One of my favourite subjects to talk about on Live4Liverpool .com is the science of sabermetrics and the work of the Oakland Athletic Baseball team’s Billy Beane .

I won’t go over it all again but suffice to say that Beane is a close follower of the Premier League and is a close friend of Damien Comolli. John W Henry wanted Beane to become General Manager at the Boston Red Sox after he took over the Baseball team, seeing Beane’s sabermetric approach to sport as similar to his own systematic quantitative analysis approach which made him a successful businessman. Although Beane rejected the role at the Red Sox, he kept in close contact with Henry and is widely credited for recommending Comolli for the role of Director of Football at Liverpool shortly after the arrival of the American owners last October.

Beane continues to watch the Premier League closely after he became fascinated with the passion and “tribal emotion” of English football, as he liked to call it, after he went on holiday to London in 2003. Like John W Henry in business, Beane had tried to take all the emotion out of his role as a Baseball manager, selecting players systematically on sabermetrics rather than instinct and gut feeling. Up until 2003, Beane felt that the emotion of fans in the English game must have had corollaries in how managers, coaches and scouts approached the game too.

This has begun to change in recent years to the extent that Opta stats are now highly sought after by every Premier League club, which wasn’t the case a decade ago. Beane also believes such a systematic approach to player performance has spread to transfer dealings, he told Esquire magazine:

“If you see the emphasis on young players in the Premier League, there is some evidence. At last the desire to pay for future performance has eclipsed the desire to pay for past performance.”

Two of the most exceptional examples of this approach have been the £35million signing of Andy Carroll in January and the £16million of Jordan Henderson in the summer. Carroll (in regards to shots to goal conversion rate, and work rate) and Henderson (in regards to both chance creation stats and pass completion rate) have exceptional stats in important areas for such young players.

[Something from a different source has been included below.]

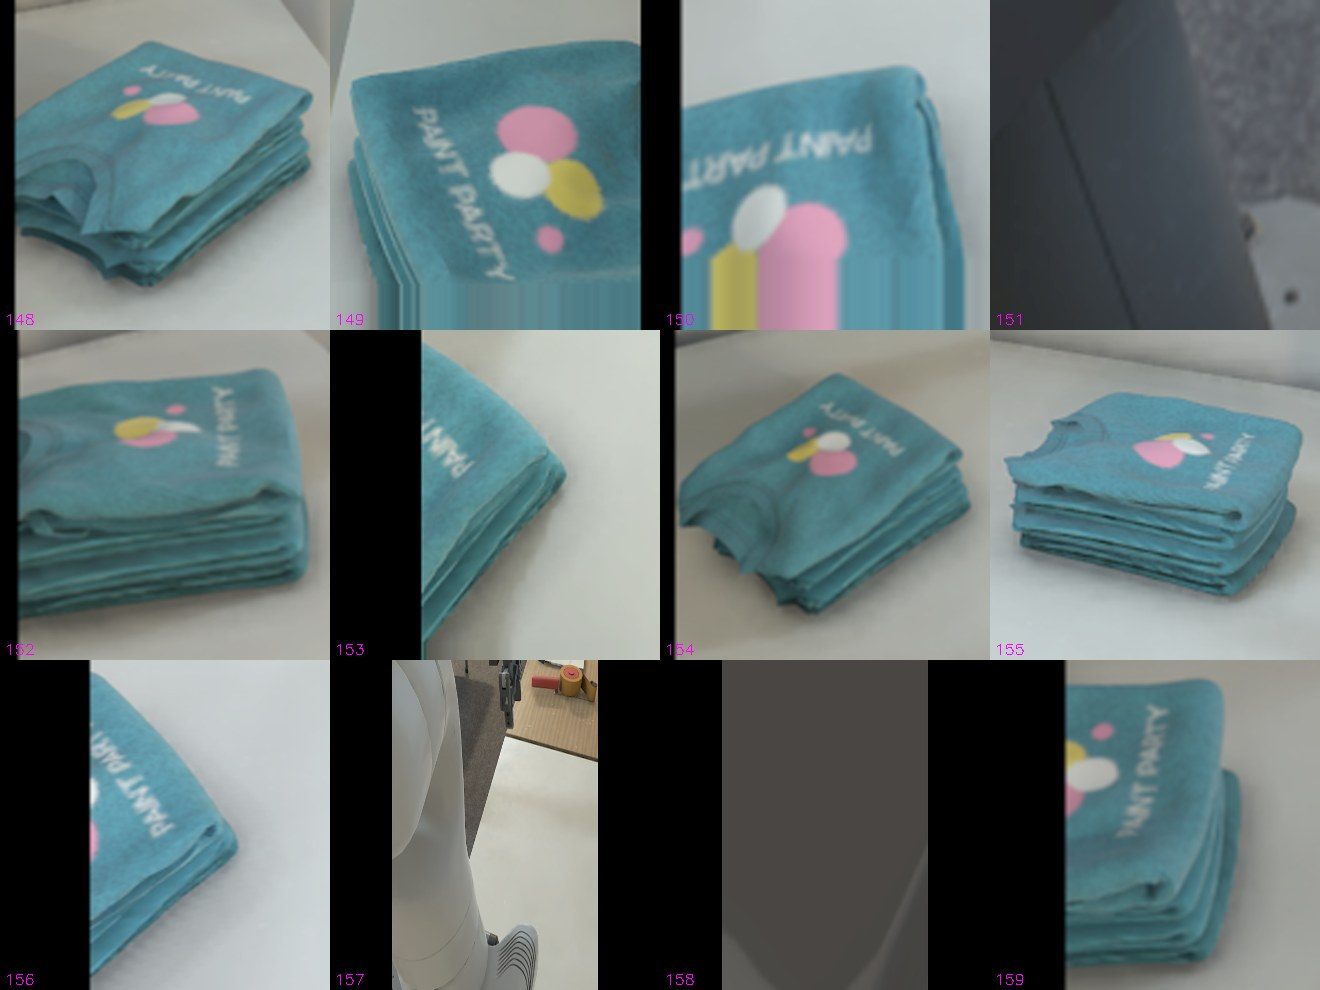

Both players have come under much criticism for failing to perform so far in a Liverpool shirt. Many fans feel the £51million could have been better spent elsewhere on more “proven players.” For Beane though, this is contradictory to good business practice and to building a “sustainable” business model. Paying for players because of their past success is not financially sensible and can lead to massive disappointment on the pitch (e.g £80million Chelsea spent on Andrei Shevchenko and Fernando Torres.)

“Sustainability” is the key phrase here. FSG are spending the money on these players because they feel they are paying for future performances, which could lead to a successful club both on the pitch in regards to trophies and off the pitch in regards to business. The emotion of wanting to buy a “proven player” is entirely lacking from these deals, in stark contrast to Roman Abramovich. Building a team for the future needs patience as success won’t come over night but the strategy is there for long term to ensure the sustainable growth of the team. This systematic approach may not be proven right in regards to these signings but we will have to wait and see. It is an approach which aims to be right more times that it is wrong; something a lot less risky than putting all your eggs in one basket; in the gut instinct of scouts, coaches and manager.